Press Release

Understanding Repression in Belarus

from Worst of the Worst: Dealing with Repressive and Rogue Nations

On April 30, 2008, ten U.S. diplomats were expelled from Belarus. As U.S. State Department spokesperson, Tom Casey, told the New York Times, the diplomats were forced to leave as a direct result of the human rights and pro- democratic work that the U.S. has espoused in Belarus.

For an account of Belarus’s regime and its repressive hold on the country, see Robert I. Rotberg (ed.), Worst of the Worst: Dealing with Repressive and Rogue Nations (Washington, D.C., 2007). Below is a synopsis of a chapter from the book.

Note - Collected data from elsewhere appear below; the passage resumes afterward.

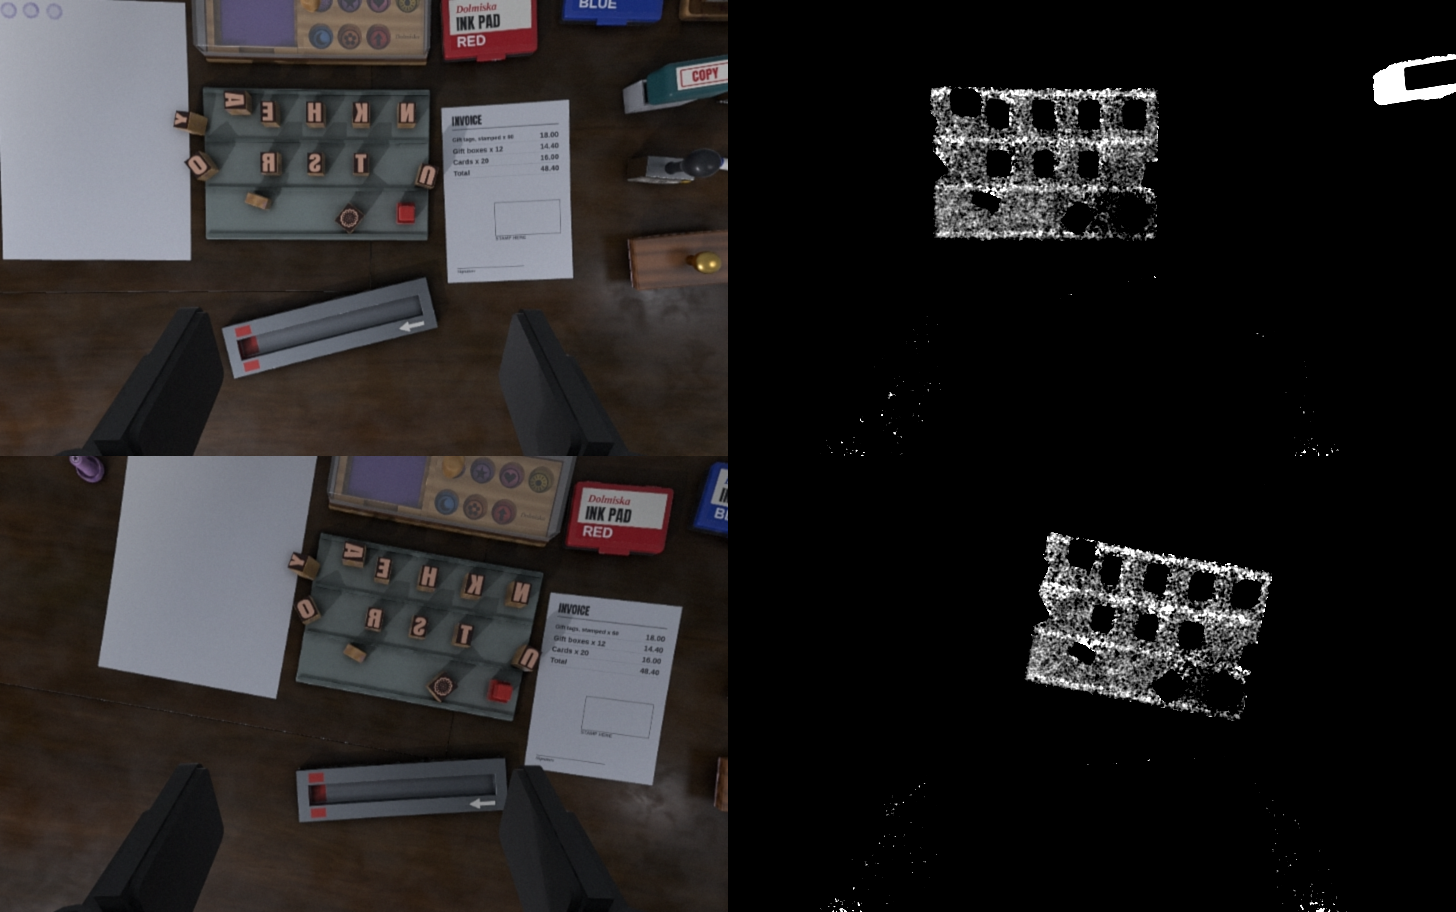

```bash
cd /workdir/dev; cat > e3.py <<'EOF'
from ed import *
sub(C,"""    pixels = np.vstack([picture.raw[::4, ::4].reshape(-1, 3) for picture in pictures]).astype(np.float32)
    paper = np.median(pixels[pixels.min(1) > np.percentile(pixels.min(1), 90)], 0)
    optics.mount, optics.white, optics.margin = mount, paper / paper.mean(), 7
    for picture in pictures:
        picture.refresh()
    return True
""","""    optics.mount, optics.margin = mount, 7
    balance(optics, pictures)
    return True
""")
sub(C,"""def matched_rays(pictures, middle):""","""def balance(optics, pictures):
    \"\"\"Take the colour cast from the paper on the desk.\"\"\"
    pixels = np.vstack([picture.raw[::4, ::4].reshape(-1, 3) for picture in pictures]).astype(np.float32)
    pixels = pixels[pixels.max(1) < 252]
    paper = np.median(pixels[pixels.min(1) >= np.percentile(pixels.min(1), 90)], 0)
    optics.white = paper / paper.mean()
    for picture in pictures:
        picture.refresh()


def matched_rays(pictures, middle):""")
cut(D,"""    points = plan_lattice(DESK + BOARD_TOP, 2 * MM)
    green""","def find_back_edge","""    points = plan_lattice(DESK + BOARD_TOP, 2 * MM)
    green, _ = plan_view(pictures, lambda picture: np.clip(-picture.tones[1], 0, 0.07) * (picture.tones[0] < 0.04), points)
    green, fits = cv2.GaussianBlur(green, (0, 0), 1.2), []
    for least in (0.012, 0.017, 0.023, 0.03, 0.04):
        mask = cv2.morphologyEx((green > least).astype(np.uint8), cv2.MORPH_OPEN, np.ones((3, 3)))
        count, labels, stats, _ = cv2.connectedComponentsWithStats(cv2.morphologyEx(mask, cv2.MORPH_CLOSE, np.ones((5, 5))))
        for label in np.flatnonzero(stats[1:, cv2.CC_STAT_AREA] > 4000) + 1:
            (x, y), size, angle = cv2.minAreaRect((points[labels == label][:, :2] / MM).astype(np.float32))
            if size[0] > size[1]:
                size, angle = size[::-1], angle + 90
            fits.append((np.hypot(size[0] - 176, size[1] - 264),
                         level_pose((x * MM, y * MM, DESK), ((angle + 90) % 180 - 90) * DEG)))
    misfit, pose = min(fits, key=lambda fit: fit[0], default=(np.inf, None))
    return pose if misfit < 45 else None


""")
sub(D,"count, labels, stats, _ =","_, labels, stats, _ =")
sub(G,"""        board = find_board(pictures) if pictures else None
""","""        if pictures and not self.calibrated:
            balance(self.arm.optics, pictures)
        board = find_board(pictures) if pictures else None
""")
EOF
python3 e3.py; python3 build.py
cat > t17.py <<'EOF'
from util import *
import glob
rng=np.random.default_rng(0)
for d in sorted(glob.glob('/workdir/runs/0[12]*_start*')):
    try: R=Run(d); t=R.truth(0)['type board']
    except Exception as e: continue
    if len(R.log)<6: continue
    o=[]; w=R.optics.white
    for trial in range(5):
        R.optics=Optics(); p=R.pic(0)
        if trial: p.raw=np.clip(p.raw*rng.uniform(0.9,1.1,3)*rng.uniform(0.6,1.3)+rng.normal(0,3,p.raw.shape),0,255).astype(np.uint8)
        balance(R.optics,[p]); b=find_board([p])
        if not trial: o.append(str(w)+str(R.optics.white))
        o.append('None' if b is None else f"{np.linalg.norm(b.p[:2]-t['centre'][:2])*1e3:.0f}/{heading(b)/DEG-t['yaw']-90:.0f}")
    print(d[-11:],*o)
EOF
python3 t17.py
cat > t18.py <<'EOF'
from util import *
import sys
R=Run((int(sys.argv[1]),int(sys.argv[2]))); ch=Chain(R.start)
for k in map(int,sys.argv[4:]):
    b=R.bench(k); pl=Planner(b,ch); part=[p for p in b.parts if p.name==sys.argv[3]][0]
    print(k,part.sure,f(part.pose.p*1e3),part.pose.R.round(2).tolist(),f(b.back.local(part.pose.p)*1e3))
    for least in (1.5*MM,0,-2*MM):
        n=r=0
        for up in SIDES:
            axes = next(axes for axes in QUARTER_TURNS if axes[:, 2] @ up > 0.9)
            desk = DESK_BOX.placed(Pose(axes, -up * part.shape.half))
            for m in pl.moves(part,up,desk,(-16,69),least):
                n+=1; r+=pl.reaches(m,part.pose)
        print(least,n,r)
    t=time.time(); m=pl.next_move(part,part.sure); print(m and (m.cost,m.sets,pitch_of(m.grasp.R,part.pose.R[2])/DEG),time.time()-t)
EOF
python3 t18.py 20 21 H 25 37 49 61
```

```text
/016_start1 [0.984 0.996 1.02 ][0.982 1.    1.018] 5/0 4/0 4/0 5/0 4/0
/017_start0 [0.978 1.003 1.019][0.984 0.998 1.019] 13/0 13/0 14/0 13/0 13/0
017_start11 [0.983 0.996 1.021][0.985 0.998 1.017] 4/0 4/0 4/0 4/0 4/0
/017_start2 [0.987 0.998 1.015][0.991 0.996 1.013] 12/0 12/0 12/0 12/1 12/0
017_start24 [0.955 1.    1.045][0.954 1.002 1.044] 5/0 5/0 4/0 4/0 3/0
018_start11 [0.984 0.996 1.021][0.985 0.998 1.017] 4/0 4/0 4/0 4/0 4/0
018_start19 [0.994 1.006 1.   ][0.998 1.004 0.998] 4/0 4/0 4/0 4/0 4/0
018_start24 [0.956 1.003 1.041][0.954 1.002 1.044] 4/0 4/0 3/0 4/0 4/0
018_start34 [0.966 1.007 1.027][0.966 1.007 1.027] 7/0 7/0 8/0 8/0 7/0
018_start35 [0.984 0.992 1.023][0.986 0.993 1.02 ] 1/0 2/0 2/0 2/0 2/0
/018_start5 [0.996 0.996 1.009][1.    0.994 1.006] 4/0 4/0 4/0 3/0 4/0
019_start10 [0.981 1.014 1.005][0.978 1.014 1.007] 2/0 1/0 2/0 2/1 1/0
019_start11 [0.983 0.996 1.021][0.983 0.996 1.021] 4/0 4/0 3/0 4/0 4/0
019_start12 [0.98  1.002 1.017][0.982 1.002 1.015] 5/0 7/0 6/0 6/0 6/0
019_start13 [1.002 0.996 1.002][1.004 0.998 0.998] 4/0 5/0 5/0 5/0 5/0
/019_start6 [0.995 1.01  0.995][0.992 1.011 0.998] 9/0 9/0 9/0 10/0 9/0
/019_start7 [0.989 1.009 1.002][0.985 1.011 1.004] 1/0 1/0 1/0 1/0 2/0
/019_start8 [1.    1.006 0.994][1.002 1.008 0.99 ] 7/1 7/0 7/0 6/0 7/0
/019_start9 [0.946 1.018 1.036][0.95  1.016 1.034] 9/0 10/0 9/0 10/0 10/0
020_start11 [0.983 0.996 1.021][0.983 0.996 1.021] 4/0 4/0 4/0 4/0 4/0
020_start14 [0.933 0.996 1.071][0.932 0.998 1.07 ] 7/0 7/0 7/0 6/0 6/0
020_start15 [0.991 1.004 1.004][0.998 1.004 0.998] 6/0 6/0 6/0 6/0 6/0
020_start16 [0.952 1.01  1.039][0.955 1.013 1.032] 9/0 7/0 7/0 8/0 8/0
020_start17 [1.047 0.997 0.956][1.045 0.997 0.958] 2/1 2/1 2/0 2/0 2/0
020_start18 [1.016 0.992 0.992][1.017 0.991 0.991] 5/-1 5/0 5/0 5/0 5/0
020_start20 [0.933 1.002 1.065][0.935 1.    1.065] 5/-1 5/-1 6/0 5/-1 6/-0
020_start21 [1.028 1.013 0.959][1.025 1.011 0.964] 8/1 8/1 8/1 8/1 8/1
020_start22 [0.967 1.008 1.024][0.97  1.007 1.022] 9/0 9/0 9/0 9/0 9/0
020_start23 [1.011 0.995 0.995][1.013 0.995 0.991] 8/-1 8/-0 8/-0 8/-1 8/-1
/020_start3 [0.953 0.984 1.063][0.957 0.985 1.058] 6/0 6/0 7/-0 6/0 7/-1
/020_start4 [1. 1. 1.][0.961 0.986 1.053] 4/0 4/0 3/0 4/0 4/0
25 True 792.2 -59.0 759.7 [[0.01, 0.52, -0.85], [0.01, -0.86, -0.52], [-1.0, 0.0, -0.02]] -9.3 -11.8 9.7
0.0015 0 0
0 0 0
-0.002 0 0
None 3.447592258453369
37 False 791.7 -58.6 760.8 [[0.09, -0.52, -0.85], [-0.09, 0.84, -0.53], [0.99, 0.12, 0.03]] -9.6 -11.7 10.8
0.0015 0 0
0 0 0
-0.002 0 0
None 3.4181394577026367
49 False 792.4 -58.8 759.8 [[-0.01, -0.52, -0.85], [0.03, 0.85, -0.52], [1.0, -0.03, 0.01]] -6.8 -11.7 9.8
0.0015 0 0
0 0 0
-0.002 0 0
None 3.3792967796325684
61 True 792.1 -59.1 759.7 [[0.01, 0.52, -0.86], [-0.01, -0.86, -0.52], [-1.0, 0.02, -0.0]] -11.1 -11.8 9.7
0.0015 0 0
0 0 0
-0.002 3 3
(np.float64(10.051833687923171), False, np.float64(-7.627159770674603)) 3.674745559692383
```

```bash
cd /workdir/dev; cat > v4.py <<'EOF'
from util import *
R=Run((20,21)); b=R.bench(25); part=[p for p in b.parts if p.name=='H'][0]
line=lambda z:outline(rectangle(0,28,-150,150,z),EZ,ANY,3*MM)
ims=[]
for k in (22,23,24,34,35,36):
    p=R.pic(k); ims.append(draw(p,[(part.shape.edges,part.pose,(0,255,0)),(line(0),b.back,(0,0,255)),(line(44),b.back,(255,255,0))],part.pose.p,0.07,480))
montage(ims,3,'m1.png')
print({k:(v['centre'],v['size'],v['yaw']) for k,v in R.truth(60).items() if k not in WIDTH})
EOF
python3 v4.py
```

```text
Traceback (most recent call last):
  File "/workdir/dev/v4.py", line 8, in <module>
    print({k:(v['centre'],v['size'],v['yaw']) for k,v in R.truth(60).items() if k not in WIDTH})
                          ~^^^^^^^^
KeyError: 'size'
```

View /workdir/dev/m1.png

Alexander Lukashenko, Europe’s lone tyrant and president of Belarus, resembles Mugabe much more than Nguema in his postures and actions. As Margarita Balmaceda suggests in her chapter on Belarus, the Lukashenko regime poses a serious threat both to its own citizens and to Europe’s still fragile security system.40 Moreover, even if Lukashenko has fewer political prisoners than other repressive regimes and has not starved his people in the North Korean, Cambodian, and Zimbabwean manner, his regime has institutionalized a strategy of repression with such force that contemporary Belarus closely resembles many aspects of the atrocious nation-state exemplars of  despotism.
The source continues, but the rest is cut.